(Enquanto reflito sobre o clássico de ontem, em que o pragmatismo de um engenheiro mecânico alemão venceu a impetuosidade agressiva de um arrebatado intuitivo, e que bem que soube ao fim de alguns anos vencer a tradição, obrigando-me a consolar a neta dragona, dou de caras com o realismo da crónica de José Pacheco Pereira no Público de hoje, link aqui. A crónica é um verdadeiro manual de chamada à razão dos que, de um lado, continuam a espalhar a ilusão de uma derrota rápida da invasão russa e que, do outro, continuam pela via do apelo à paz a não condenar o despudorado irrealismo de um autocrata. Já há longo tempo que venho fortalecendo a intuição de que caminhamos de escalada em escalada para uma não saída, com a evidência gravosa de que o número de países implicados vai se alargando, numa nuvem tóxica de conflito. O realismo descritivo e analítico de Pacheco Pereira formaliza-me essa intuição e por isso estou agradecido.)
Pouca gente refletiu em profundidade sobre o significado da tosca anexação que Putin realizou de alguns territórios ocupados pela Rússia na Ucrânia. Por ser tosca, despudoradamente operacionalizada com referendos de trazer por casa, intimidatórios, sem qualquer representatividade, as anexações foram entendidas como algo de espúrio, segundo alguns inclusivamente como um indicador de desespero do agressor. Mas pouca gente prestou atenção ao que as anexações significam de complexidade acrescida de um eventual, e longínquo, processo de negociação. Mesmo que toscas, as anexações são uma jogada que perturba o comportamento próximo dos Ucranianos, que obviamente nunca aceitarão tréguas sem a devolução dos territórios anexados. A ainda não totalmente esclarecedora ofensiva dos Ucranianos em Kherson aí está para o provar. Ou seja, à medida que cada jogada bélica de um lado e do outro se processam mais dependente fica o fim do conflito da vitória e derrota dos contendores, agravamento indefinidamente a probabilidade de um fim negociado.
Estou convencido que se não existisse a ameaça nuclear, e ela é real e não apenas um bluff de alguém acossado, já a NATO interviera no conflito e precipitado a derrota russa. O espectro de sem saída para além do desenvolvimento do próprio processo de guerra no terreno com todo o arsenal de atrocidades e violações dos mais elementares princípios do código de guerra vai-se instalando e cada vez mais a agudização do próprio conflito emerge como a única solução à vista. É verdade que a recuperação ucraniana é notável, mas o desespero da reação russa precipita o conflito para um nível de sofrimento do povo ucraniano. A questão dos drones de origem iraniana ameaça alargar ainda mais o conflito num contexto em que a deriva Republicana nos EUA ameaça colocar a União Europeia num sobre-esforço de ajuda à Ucrânia que não anuncia nada de positivo.
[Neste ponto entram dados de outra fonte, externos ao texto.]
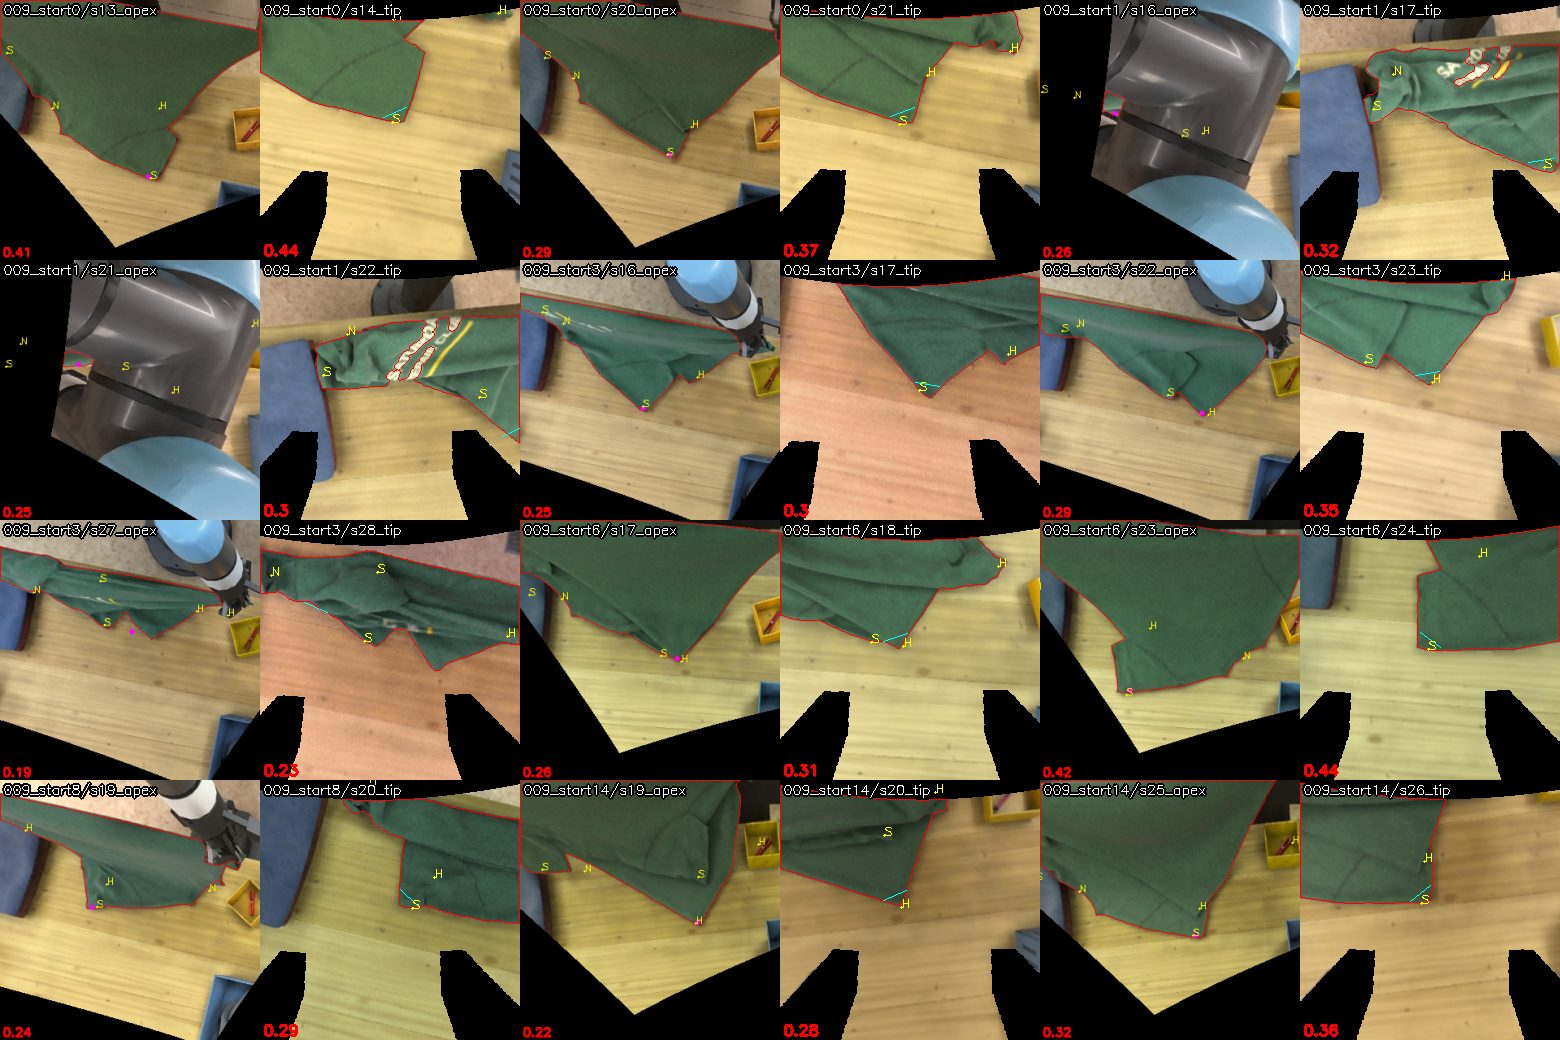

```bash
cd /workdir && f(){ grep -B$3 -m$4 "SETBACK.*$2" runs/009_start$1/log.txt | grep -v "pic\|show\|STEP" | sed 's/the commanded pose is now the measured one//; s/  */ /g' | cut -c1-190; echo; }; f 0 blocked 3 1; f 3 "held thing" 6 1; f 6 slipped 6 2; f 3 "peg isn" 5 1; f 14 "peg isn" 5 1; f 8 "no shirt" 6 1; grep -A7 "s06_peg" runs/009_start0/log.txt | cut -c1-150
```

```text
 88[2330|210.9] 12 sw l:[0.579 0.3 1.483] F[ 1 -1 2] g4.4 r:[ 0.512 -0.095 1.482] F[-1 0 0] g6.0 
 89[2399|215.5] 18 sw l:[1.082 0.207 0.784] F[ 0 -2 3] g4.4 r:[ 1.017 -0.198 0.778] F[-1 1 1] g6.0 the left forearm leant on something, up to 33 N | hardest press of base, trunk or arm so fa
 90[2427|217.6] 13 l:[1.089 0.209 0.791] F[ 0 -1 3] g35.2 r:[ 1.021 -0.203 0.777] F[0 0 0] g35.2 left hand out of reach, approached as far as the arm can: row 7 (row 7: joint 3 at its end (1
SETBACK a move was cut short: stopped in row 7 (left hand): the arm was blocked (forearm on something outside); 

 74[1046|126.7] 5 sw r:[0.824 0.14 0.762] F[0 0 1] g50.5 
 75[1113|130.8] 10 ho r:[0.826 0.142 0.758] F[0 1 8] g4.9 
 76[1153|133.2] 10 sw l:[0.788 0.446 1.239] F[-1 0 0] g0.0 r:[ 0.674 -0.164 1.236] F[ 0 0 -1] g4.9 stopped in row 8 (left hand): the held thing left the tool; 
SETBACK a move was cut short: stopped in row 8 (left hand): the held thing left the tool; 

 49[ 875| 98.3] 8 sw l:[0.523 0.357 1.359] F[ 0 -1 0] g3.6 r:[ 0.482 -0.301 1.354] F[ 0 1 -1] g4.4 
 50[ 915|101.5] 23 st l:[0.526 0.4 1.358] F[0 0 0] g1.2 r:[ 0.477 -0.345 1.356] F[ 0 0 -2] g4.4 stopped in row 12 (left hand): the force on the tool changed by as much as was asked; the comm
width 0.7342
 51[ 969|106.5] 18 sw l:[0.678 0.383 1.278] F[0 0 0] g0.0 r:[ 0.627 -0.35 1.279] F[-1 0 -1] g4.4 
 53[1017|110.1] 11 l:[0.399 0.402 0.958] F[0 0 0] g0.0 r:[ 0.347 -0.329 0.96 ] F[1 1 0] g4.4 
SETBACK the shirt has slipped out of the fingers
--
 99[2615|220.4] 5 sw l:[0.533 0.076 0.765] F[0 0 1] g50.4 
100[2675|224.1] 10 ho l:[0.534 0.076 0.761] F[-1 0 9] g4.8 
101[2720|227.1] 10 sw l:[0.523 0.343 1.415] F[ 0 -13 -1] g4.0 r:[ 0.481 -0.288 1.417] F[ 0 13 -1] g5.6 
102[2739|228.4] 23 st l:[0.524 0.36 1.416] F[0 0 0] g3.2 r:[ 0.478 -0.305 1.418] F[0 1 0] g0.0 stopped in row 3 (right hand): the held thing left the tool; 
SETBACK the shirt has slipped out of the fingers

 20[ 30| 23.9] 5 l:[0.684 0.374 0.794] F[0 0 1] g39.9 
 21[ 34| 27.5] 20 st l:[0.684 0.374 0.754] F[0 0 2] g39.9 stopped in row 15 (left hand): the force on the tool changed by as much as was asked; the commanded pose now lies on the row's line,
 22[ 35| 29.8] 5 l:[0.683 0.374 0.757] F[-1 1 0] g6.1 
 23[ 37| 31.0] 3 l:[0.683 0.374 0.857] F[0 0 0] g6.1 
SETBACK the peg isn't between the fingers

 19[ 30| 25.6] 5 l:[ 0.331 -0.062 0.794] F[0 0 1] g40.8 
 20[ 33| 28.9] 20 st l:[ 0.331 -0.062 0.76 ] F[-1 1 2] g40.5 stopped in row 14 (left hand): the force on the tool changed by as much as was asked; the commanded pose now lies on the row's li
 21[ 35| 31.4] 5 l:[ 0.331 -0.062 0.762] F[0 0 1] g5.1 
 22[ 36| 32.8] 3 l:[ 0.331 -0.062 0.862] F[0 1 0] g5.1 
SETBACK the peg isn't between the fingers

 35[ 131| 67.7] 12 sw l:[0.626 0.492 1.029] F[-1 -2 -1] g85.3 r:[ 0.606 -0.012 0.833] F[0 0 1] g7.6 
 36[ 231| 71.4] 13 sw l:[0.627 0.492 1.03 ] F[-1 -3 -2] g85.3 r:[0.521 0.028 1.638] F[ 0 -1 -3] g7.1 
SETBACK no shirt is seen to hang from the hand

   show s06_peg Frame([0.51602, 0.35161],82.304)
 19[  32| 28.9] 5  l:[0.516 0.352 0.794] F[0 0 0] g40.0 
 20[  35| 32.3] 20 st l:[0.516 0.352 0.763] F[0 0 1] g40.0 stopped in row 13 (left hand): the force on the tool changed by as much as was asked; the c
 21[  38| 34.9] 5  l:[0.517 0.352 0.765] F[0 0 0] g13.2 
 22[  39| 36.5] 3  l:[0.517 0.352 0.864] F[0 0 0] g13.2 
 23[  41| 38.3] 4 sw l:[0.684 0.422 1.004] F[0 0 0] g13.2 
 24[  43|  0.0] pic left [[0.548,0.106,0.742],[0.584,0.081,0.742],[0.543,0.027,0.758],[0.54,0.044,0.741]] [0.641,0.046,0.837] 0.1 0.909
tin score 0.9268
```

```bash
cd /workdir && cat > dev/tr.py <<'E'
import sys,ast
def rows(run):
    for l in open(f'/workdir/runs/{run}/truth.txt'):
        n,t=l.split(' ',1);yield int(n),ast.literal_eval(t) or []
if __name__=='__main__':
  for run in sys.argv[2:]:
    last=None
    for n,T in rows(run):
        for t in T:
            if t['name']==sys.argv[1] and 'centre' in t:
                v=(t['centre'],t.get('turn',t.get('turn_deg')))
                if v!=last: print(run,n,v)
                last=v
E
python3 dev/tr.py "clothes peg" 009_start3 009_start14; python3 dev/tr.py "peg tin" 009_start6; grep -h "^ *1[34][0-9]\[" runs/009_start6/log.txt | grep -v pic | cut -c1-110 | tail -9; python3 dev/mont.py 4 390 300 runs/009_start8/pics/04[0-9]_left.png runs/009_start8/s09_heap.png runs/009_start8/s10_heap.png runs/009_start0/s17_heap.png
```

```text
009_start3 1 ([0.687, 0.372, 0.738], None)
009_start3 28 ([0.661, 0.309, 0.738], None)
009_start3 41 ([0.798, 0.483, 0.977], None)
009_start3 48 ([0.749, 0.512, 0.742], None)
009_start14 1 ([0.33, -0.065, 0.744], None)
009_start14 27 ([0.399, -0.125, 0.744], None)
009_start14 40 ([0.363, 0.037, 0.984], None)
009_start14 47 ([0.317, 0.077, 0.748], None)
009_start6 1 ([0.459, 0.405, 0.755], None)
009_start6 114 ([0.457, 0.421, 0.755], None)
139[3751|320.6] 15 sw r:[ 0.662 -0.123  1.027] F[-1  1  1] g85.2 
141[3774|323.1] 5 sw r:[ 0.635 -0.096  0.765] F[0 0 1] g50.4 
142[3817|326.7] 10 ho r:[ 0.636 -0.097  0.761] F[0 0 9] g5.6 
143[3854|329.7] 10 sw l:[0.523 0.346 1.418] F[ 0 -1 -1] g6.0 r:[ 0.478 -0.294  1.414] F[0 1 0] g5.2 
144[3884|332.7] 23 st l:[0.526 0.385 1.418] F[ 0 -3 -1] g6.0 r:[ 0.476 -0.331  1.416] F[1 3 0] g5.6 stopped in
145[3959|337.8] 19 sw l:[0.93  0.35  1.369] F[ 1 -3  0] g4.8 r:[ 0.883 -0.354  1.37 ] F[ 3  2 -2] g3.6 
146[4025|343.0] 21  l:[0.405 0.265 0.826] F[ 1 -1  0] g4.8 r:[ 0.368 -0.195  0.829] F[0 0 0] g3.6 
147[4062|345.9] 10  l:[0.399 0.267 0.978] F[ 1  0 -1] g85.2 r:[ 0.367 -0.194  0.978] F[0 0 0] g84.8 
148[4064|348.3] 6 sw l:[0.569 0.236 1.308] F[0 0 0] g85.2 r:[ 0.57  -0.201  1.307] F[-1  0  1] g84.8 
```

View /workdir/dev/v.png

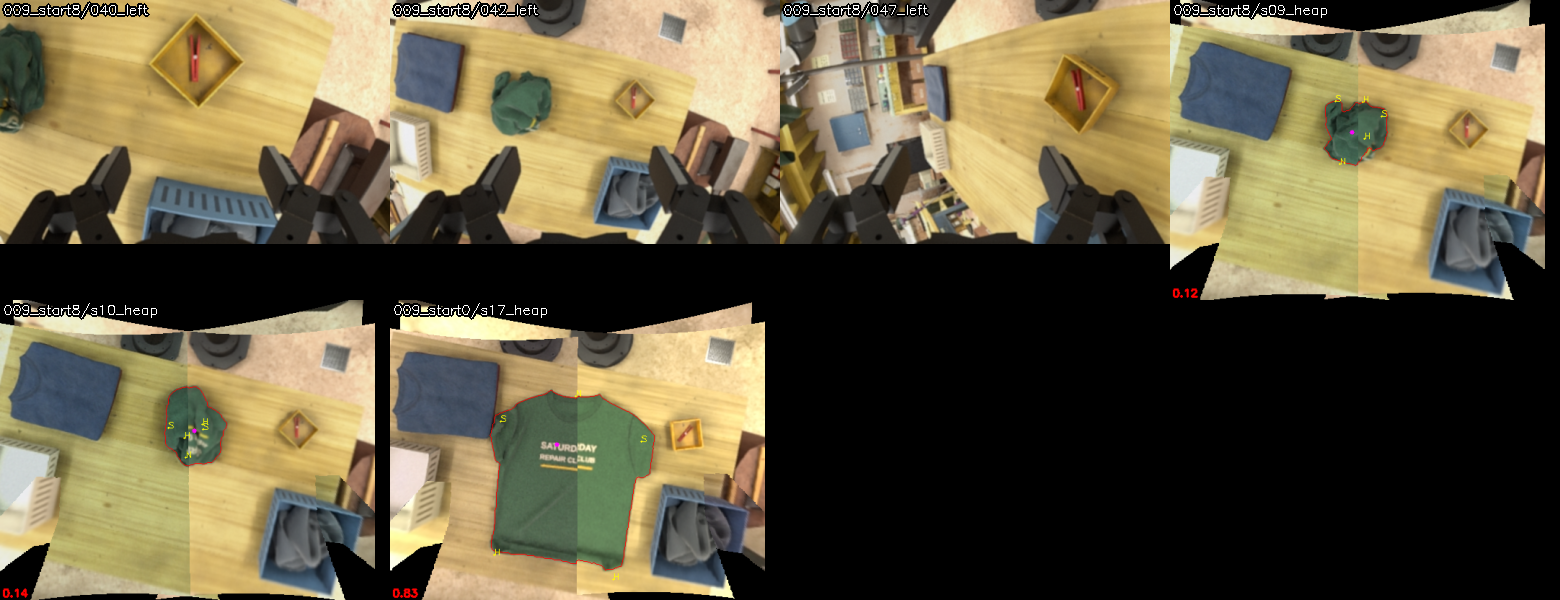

A questão das eleições intercalares nos EUA faz parte deste cenário de sem saída. A questão importante não é que Biden e os Democratas correm o sério risco de verem a sua ação política seriamente penalizada pelo que poderá passar-se em termos de Congresso e Senado. O ponto mais relevante é que uma grande maioria dos representantes Republicanos que se perfilam com vitórias possíveis alinham na negação da vitória eleitoral de Biden. O que significa que o Partido Republicano está definitivamente corroído pela doença do trumpismo e por ela está totalmente manietado.
Todas as variantes credíveis do cenário possível anunciam provavelmente décadas de séria interrupção dos níveis de satisfação a que o modelo social europeu tem proporcionado aos Europeus. Será prudente pensar e conceber a preparação para esse cenário, obviamente com maior relevo para os países que como nós partem de um nível ainda truncado do seu Estado Social, como aliás os números da pobreza (pandemia + inflação) o ilustram e que merecerão nos próximos dias uma reflexão neste espaço.
Quanto mais mergulho nesta cenarização e avanço na leitura do Slouching Utopia (proximamente com análise neste espaço) de Bradford DeLong melhor compreendo que o grande “século” de 1870 a 2010 se arrisca a ser um fenómeno atípico no tempo longo que os acontecimentos e a indeterminação atuais nos anunciam. Por isso, o aviso de Pacheco Pereira merece entrar naquele princípio do “para memória futura”.